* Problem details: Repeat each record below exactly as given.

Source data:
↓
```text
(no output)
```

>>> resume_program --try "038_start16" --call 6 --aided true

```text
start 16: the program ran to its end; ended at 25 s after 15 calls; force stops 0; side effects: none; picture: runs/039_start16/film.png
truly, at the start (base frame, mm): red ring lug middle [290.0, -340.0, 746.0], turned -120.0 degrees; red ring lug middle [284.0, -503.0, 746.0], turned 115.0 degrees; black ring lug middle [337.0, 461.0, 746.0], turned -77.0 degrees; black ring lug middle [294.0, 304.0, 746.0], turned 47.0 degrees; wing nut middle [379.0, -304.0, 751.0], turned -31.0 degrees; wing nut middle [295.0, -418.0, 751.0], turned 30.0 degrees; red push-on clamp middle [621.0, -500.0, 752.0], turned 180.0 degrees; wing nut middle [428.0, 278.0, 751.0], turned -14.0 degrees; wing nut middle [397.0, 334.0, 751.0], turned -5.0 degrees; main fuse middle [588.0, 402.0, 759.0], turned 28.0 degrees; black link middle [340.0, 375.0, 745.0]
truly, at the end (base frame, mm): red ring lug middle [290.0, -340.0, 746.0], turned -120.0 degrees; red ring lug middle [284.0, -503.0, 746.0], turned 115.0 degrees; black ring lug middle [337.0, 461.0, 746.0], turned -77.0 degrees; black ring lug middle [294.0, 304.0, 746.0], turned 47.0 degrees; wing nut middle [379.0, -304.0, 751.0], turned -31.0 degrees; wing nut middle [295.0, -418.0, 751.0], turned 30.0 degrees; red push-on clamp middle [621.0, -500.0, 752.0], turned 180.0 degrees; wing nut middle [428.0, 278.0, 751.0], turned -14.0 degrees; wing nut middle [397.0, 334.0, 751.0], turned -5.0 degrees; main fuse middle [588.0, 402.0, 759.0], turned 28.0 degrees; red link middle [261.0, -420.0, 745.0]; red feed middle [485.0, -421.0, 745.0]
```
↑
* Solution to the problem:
```text
(no output)
```

>>> resume_program --try "038_start16" --call 6 --aided true

```text
start 16: the program ran to its end; ended at 25 s after 15 calls; force stops 0; side effects: none; picture: runs/039_start16/film.png
truly, at the start (base frame, mm): red ring lug middle [290.0, -340.0, 746.0], turned -120.0 degrees; red ring lug middle [284.0, -503.0, 746.0], turned 115.0 degrees; black ring lug middle [337.0, 461.0, 746.0], turned -77.0 degrees; black ring lug middle [294.0, 304.0, 746.0], turned 47.0 degrees; wing nut middle [379.0, -304.0, 751.0], turned -31.0 degrees; wing nut middle [295.0, -418.0, 751.0], turned 30.0 degrees; red push-on clamp middle [621.0, -500.0, 752.0], turned 180.0 degrees; wing nut middle [428.0, 278.0, 751.0], turned -14.0 degrees; wing nut middle [397.0, 334.0, 751.0], turned -5.0 degrees; main fuse middle [588.0, 402.0, 759.0], turned 28.0 degrees; black link middle [340.0, 375.0, 745.0]
truly, at the end (base frame, mm): red ring lug middle [290.0, -340.0, 746.0], turned -120.0 degrees; red ring lug middle [284.0, -503.0, 746.0], turned 115.0 degrees; black ring lug middle [337.0, 461.0, 746.0], turned -77.0 degrees; black ring lug middle [294.0, 304.0, 746.0], turned 47.0 degrees; wing nut middle [379.0, -304.0, 751.0], turned -31.0 degrees; wing nut middle [295.0, -418.0, 751.0], turned 30.0 degrees; red push-on clamp middle [621.0, -500.0, 752.0], turned 180.0 degrees; wing nut middle [428.0, 278.0, 751.0], turned -14.0 degrees; wing nut middle [397.0, 334.0, 751.0], turned -5.0 degrees; main fuse middle [588.0, 402.0, 759.0], turned 28.0 degrees; red link middle [261.0, -420.0, 745.0]; red feed middle [485.0, -421.0, 745.0]
```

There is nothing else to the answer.